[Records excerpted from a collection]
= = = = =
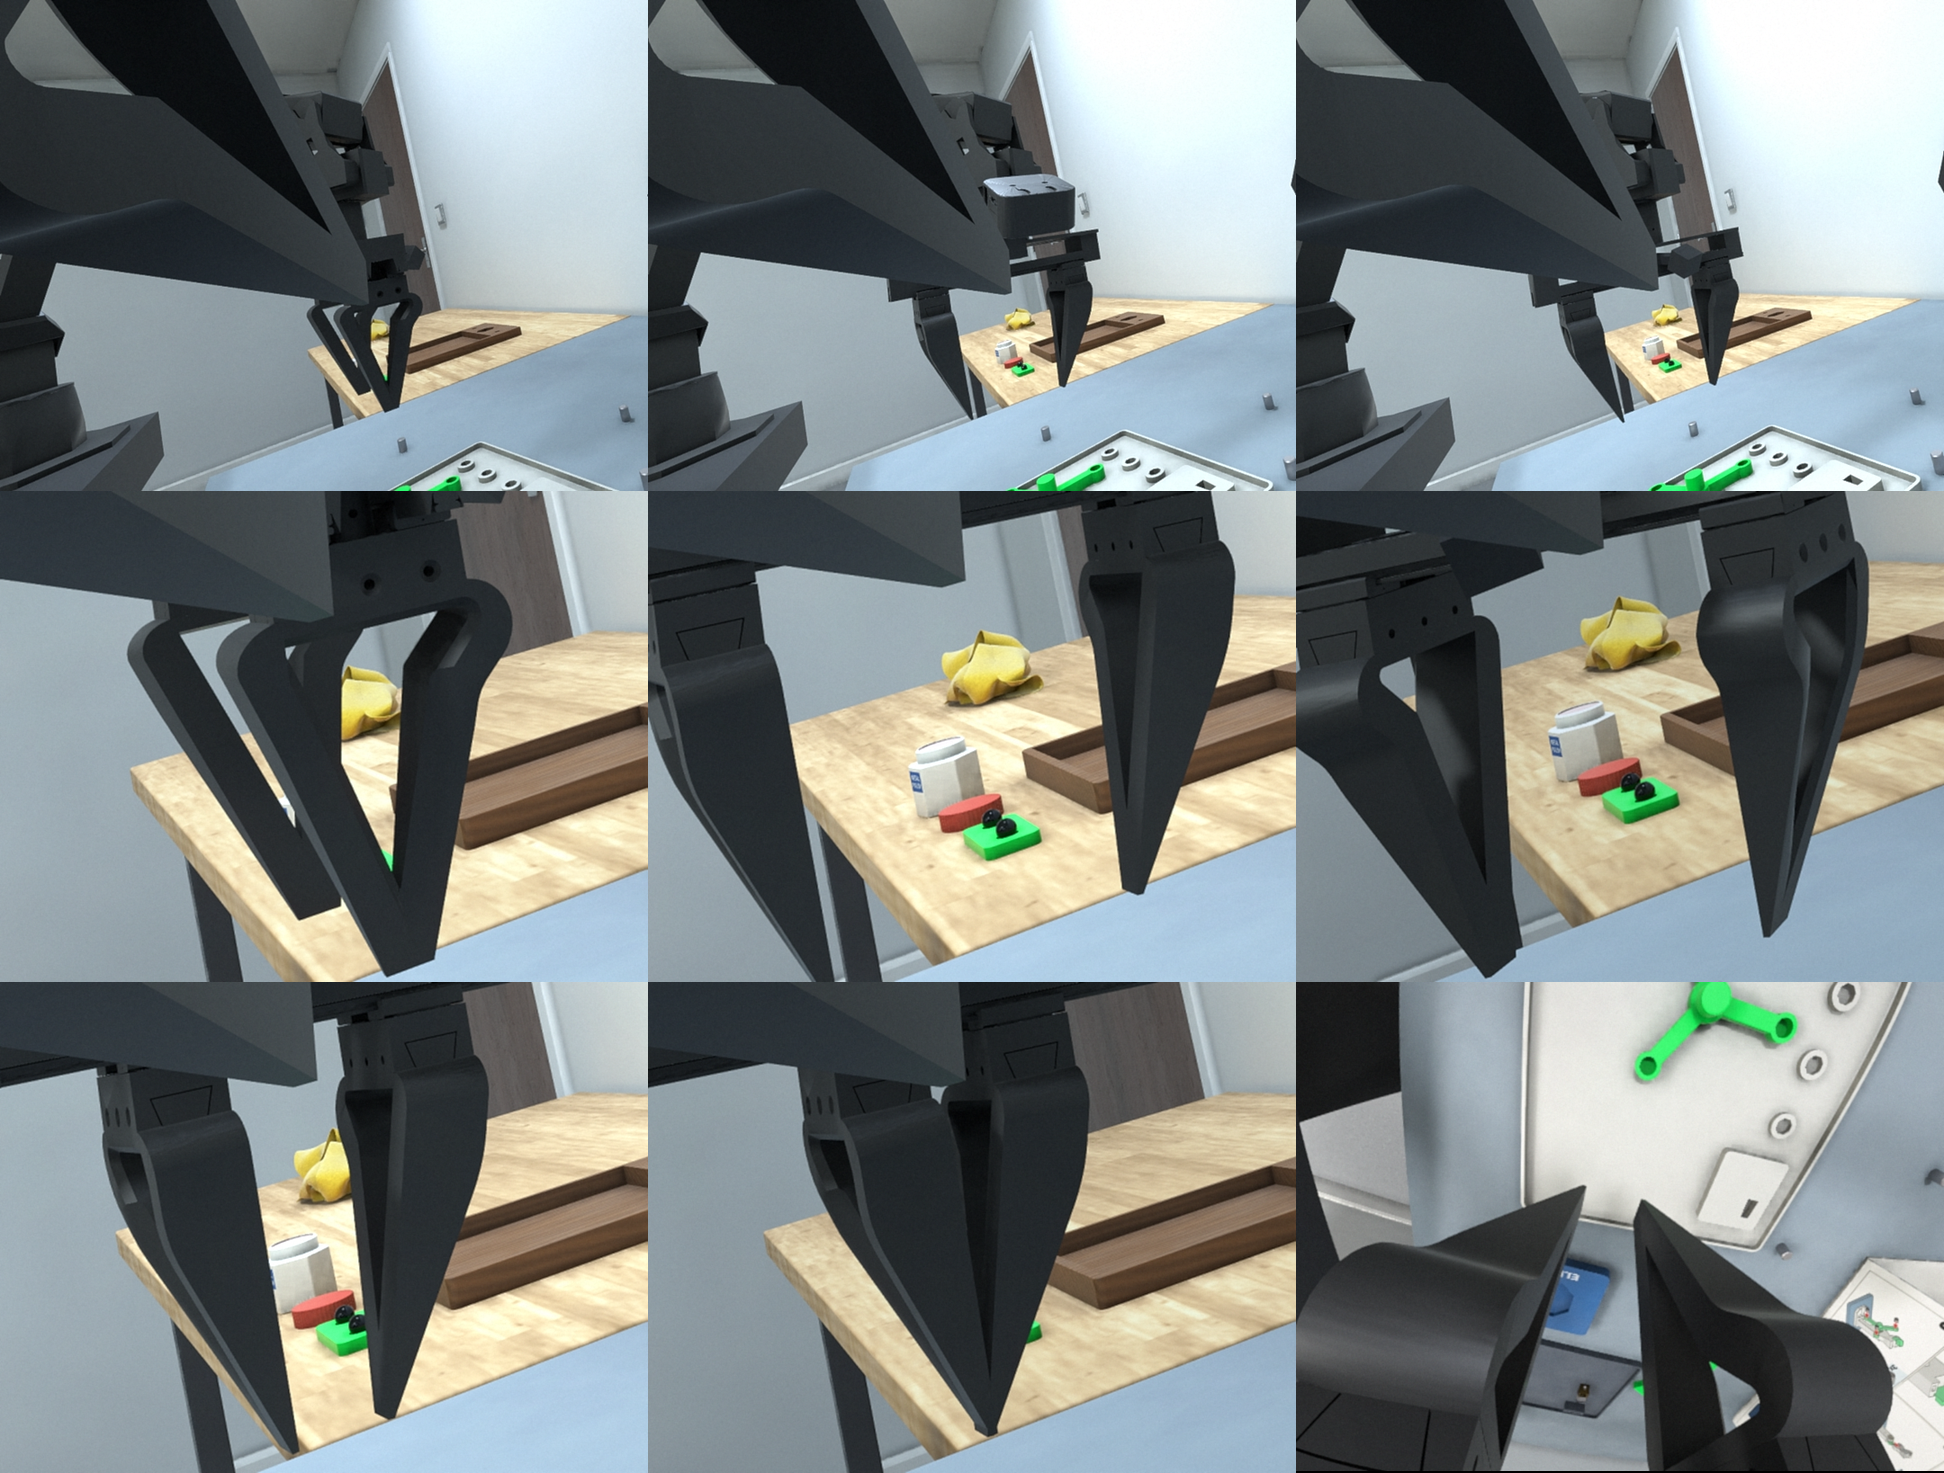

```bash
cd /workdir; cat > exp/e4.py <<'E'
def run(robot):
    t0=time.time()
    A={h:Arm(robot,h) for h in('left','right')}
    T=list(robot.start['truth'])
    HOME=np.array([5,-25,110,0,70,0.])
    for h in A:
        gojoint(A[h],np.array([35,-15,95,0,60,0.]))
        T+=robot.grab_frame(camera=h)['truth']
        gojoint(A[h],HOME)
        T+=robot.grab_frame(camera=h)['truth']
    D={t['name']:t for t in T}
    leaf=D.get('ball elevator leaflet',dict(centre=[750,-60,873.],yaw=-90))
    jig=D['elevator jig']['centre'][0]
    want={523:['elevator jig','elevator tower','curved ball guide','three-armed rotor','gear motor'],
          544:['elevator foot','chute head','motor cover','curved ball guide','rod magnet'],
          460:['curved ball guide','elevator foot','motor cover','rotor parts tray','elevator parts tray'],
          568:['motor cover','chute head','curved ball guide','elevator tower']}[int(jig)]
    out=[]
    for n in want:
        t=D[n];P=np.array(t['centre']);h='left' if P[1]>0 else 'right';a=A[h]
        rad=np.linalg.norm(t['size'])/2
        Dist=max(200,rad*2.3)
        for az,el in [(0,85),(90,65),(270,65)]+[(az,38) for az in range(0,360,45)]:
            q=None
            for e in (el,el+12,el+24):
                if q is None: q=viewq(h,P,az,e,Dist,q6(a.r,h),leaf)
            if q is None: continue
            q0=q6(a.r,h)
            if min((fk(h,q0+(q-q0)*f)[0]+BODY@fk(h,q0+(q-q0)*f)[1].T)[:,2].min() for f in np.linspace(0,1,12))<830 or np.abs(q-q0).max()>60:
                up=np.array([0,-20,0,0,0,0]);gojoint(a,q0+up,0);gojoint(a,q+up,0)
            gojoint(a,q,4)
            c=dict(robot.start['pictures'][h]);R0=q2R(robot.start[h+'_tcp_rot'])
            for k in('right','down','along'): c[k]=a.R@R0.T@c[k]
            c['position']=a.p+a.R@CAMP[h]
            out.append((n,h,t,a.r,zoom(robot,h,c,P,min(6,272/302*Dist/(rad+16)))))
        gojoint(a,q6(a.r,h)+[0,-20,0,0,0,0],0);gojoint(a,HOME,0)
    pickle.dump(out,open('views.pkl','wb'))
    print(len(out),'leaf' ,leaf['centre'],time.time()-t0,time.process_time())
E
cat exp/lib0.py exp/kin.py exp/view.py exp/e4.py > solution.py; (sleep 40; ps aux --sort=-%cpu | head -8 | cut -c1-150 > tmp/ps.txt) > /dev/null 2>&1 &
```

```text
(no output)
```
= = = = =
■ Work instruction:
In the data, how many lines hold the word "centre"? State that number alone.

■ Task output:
4